Cris LaBossiere

Cris LaBossiere
Strength training and mountain biking. My two favorites

Wednesday, October 9, 2013

Is sitting time killing us?

Lot's of headlines over the past few years about the idea that the more we sit, the sicker we'll get and the closer to death we'll be.

I've got a bit of a problem with this.

It's true; lots of research has found that the more time we sit doing nothing, the greater risk we are at of dying, even if we're otherwise physically active and fit outside of our sitting time.

However, there is hardly scientific consensus that short or moderate sitting time is hard-core bad for our health if we're otherwise physically fit and a healthy weight.

I looked at how much time I spend sitting each week compared to exercising.  I spend more time sitting.  I don't sit for 4, 5, or 10 hours at time.  I rarely sit for more than 45 minutes straight; but I sit more than I train.

Yet I continue to make gains in the gym, I get better at riding my bike.  My blood pressure is very healthy, cholesterol is about as low as it can get in the healthy range. I would prefer to have more time to be active, and would be better off for it, however, after a decade of having more sit time in my daily work, I have no health issues that would relate to sitting time.

Of course there is no way my personal experience can be a useful reference for a population.  What I'm trying to do is tone down the 'world coming to an end' message that is being touted in regards to sitting time being unhealthy. It's far less healthy to sit all day compared to being active, don't get me wrong.  But you're not going to die next week because you sat too long this week.

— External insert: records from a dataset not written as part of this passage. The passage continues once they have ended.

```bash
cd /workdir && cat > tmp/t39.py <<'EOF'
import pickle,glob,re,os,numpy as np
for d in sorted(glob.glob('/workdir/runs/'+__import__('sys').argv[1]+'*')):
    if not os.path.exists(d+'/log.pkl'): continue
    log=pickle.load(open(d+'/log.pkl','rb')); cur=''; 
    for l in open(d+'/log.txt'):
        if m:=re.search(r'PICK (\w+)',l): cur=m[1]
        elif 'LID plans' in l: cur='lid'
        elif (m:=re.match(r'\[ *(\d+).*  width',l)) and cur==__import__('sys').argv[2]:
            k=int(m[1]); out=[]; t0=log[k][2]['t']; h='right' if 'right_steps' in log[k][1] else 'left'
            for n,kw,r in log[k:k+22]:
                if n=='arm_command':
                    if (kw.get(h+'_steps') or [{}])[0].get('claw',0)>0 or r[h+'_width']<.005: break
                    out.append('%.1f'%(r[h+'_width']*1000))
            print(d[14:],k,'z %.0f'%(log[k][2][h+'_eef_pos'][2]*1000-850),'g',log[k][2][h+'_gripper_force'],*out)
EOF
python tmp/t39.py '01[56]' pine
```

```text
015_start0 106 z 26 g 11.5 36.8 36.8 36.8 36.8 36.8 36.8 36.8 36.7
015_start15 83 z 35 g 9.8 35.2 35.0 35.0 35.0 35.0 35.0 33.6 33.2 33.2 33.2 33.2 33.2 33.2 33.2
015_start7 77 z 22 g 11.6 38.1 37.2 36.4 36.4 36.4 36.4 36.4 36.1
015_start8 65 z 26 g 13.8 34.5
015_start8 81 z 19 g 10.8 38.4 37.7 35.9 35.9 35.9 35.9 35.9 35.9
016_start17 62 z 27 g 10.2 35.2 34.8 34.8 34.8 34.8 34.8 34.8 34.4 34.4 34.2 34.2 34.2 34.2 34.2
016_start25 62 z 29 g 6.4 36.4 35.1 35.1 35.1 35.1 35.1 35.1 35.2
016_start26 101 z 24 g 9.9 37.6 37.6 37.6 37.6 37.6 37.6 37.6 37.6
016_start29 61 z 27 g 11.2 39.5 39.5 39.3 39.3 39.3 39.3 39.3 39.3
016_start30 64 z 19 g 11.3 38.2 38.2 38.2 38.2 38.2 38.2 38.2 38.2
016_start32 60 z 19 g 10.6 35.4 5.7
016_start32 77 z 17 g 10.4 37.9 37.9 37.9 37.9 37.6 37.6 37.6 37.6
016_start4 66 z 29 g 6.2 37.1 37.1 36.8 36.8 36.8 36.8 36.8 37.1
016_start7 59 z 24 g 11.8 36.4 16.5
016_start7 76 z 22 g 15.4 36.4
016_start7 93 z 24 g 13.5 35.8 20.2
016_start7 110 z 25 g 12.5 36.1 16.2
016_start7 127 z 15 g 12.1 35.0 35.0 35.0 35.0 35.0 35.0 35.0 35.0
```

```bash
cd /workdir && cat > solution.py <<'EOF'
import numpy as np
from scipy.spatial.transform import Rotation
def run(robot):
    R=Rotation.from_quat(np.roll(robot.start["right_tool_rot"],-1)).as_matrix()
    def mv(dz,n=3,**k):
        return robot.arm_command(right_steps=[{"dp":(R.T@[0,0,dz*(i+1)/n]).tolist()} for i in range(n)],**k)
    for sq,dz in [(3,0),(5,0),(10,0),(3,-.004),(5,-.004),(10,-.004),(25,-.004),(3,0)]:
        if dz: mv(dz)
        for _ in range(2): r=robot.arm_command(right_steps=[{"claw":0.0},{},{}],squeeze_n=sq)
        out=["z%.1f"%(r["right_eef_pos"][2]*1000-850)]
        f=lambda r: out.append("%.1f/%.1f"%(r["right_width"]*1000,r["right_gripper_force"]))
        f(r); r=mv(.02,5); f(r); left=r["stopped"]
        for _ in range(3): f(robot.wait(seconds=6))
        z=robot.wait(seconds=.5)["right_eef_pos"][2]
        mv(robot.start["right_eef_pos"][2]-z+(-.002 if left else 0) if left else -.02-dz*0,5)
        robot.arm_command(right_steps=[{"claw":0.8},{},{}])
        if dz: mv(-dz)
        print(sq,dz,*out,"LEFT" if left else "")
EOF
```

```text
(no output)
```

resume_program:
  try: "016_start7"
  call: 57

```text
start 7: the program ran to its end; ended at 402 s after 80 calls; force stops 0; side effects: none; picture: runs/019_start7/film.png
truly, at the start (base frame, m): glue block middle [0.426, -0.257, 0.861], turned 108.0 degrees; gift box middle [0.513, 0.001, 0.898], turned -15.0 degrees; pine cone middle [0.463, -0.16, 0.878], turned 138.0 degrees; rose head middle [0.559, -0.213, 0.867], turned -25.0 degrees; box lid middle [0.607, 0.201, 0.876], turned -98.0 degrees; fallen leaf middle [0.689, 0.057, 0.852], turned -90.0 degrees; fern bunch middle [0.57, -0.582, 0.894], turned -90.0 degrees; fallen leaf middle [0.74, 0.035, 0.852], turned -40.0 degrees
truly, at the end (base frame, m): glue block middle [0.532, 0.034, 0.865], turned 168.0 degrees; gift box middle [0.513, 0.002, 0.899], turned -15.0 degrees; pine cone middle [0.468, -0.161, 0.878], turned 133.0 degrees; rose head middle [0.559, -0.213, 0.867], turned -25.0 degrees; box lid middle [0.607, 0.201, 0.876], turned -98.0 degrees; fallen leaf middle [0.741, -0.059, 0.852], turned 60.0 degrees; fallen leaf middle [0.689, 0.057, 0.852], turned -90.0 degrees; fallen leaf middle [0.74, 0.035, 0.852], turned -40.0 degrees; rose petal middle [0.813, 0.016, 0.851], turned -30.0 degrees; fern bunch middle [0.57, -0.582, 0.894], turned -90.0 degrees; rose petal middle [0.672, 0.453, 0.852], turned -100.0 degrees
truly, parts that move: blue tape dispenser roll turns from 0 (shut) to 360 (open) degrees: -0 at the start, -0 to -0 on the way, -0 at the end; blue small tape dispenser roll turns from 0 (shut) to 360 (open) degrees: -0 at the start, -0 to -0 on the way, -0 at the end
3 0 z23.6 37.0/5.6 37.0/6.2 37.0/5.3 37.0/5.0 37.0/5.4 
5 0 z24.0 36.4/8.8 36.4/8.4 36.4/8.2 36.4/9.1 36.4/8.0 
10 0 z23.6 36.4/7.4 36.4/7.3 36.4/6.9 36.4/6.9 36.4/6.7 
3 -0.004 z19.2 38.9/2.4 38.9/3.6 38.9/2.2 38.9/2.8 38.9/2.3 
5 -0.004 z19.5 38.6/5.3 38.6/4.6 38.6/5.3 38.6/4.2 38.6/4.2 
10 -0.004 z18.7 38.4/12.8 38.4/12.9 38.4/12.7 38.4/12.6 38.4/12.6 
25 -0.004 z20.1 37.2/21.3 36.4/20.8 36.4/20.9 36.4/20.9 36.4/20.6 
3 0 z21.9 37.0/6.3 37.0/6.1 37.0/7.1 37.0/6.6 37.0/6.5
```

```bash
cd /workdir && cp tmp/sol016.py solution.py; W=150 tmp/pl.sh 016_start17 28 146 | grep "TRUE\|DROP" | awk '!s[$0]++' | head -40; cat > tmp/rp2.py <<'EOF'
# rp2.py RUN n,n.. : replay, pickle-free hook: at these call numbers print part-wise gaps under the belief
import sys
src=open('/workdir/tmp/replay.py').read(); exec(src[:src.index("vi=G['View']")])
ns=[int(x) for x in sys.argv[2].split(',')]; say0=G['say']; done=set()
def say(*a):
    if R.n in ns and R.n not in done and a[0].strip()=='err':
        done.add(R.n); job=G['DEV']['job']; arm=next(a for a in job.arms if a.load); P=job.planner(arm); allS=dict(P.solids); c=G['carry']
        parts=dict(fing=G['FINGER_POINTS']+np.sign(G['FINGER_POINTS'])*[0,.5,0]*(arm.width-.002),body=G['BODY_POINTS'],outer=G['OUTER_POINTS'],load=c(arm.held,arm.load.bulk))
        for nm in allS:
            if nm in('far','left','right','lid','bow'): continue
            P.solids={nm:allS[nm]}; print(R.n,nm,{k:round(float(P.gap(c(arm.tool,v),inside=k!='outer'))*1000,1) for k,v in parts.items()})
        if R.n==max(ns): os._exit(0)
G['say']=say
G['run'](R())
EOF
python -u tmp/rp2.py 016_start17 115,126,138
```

Take a look at conclusions from these studies:

Association between various sedentary behaviours and all-cause, cardiovascular disease and cancer mortality: the Multiethnic Cohort Study. 2013

Conclusion:  Leisure time spent sitting, particularly watching television, may increase overall and cardiovascular mortality. Sitting at work or during transportation was not related to mortality.
Desk-based occupational sitting patterns: weight-related health outcomes 2013

Conclusion: High levels of desk-based sitting time were associated with an increased likelihood of negative weight-related health outcomes, whereas frequency of getting up from sitting at the desk was not.

 Physical Activity and Screen Time in Metabolically Healthy Obese Phenotypes in Adolescents and Adults. 2013

This study showed that physical activity, but not sitting time, explained why overweight people with fewer health issues had fewer health issues compared to other overweight people with health issues.  So both groups sat about the same amount of sitting time, but those who were more physically active outside of sitting time developed fewer health problems.

Are Sitting Occupations Associated with Increased All-Cause, Cancer, and Cardiovascular Disease Mortality Risk? A Pooled Analysis of Seven British Population Cohorts. 2013

Conclusion: Sitting occupations are linked to increased risk for all-cause and cancer mortality in women only, but no such associations exist for cardiovascular mortality in men or women.

Sitting time and cardiometabolic risk in US adults: associations by sex, race, socioeconomic status and activity level. 2013

Conclusion: Self-reported sitting time was associated with adverse cardiometabolic risk factors consistently across sex and race groups in a representative US sample, independent of other risk factors. Excessive sitting warrants a public health concern.

What's the take-home from all this?

As you can see, some of the studies show no significant health issues related to sitting.  Some show that risks are higher for woman, some show risk for everyone, even if you're physically active outside sitting time. Other studies I've read showed that more physical activity reduces all cause mortality; this is what we're used to seeing.  This remains true, but sit time may reduce the total health effects of otherwise healthy living, especially for woman.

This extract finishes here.